FILE - Rev. Reginald Silencieux, right, leads a worship service at the First Haitian Evangelical Church of Springfield, Feb. 1, 2026, in Springfield, Ohio. (AP Photo/Luis Andres Henao, file)

FILE - Carl Ruby, pastor at Central Christian Church, hugs Lindsay Aime during service, on Sept. 15, 2024, in Springfield, Ohio. (AP Photo/Jessie Wardarski)

FILE - Carl Ruby, pastor at Central Christian Church, hugs Lindsay Aime during service, on Sept. 15, 2024, in Springfield, Ohio. (AP Photo/Jessie Wardarski)

FILE - Faith leaders from across the United States sing together as a sign of support for Haitian migrants fearing the end of their Temporary Protected Status in the U.S., at an event held at St. John Missionary Baptist Church in Springfield, Ohio, on Feb. 2, 2026. (AP Photo/Luis Andres Henao, file)

FILE - Faith leaders from across the United States sing together as a sign of support for Haitian migrants fearing the end of their Temporary Protected Status in the U.S., at an event held at St. John Missionary Baptist Church in Springfield, Ohio, on Feb. 2, 2026. (AP Photo/Luis Andres Henao, file)

FILE - Jean-Michel Gisnel cries out while praying with other congregants at the First Haitian Evangelical Church of Springfield, Jan. 26, 2025, in Springfield, Ohio. (AP Photo/Luis Andres Henao, file)

FILE - Jean-Michel Gisnel cries out while praying with other congregants at the First Haitian Evangelical Church of Springfield, Jan. 26, 2025, in Springfield, Ohio. (AP Photo/Luis Andres Henao, file)

FILE - Members of the Haitian community, from left, Lindsay Aime, James Fleurijean, Rose-Thamar Joseph, Harold Herard, and Viles Dorsainvil, stand for worship with Carl Ruby, pastor at Central Christian Church, in Springfield, Ohio, on Sept. 15, 2024. (AP Photo/Jessie Wardarski, file)

FILE - Members of the Haitian community, from left, Lindsay Aime, James Fleurijean, Rose-Thamar Joseph, Harold Herard, and Viles Dorsainvil, stand for worship with Carl Ruby, pastor at Central Christian Church, in Springfield, Ohio, on Sept. 15, 2024. (AP Photo/Jessie Wardarski, file)

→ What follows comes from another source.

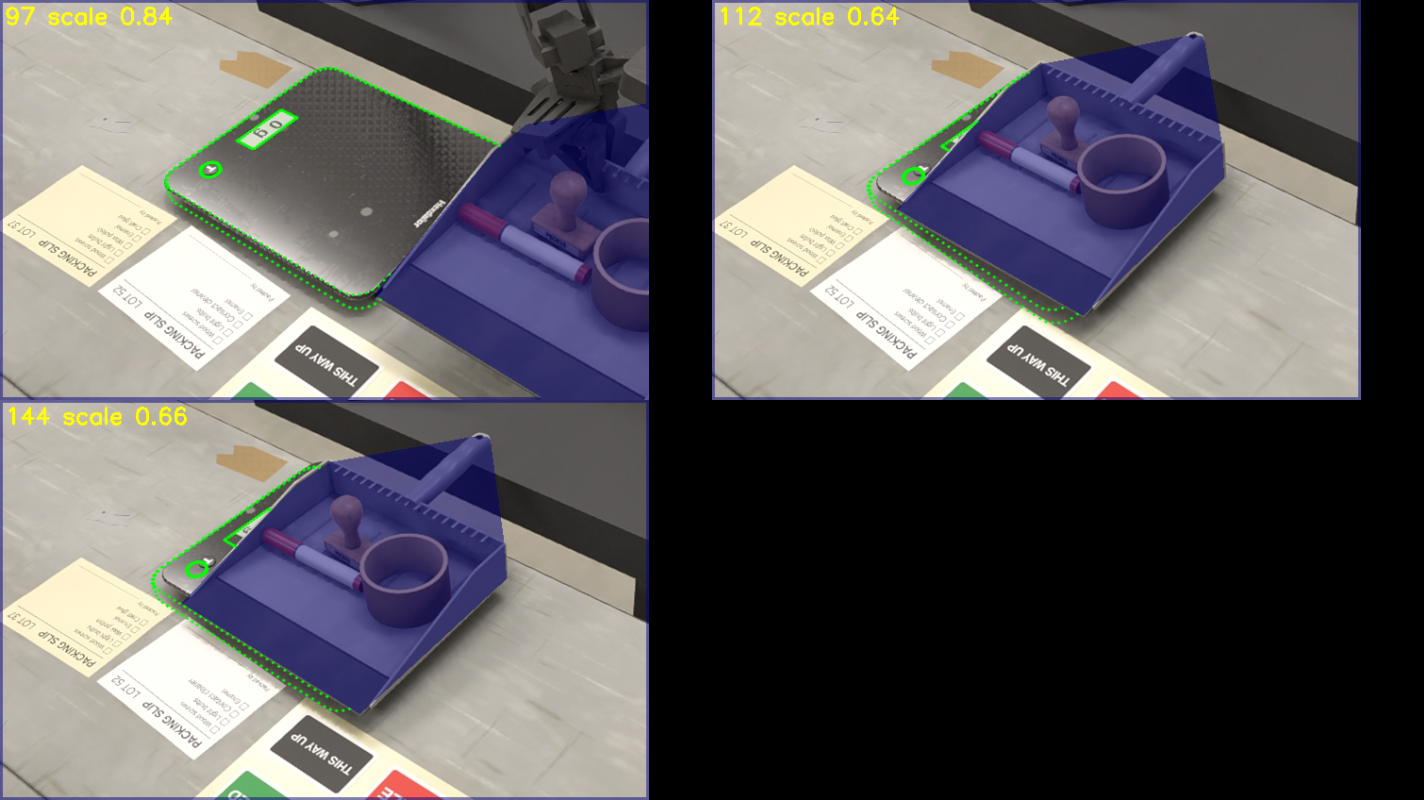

Reginald Silencieux, pastor of the First Haitian Evangelical Church, and Carl Ruby, pastor of Central Christian Church, share a common cause — and a mutual respect for one another. They both stood up for Haitians when Trump falsely accused Springfield’s Haitian migrants of eating their neighbors’ cats and dogs in 2024.

They offered them shelter in their churches and invited community members to join in prayer and peaceful protest of the false rumors that exacerbated anti-immigrant fears.

In the weeks after Trump’s comments, schools, government buildings and the homes of elected officials received dozens of bomb threats. Ruby and Silencieux were targeted, too. Still, they persevered.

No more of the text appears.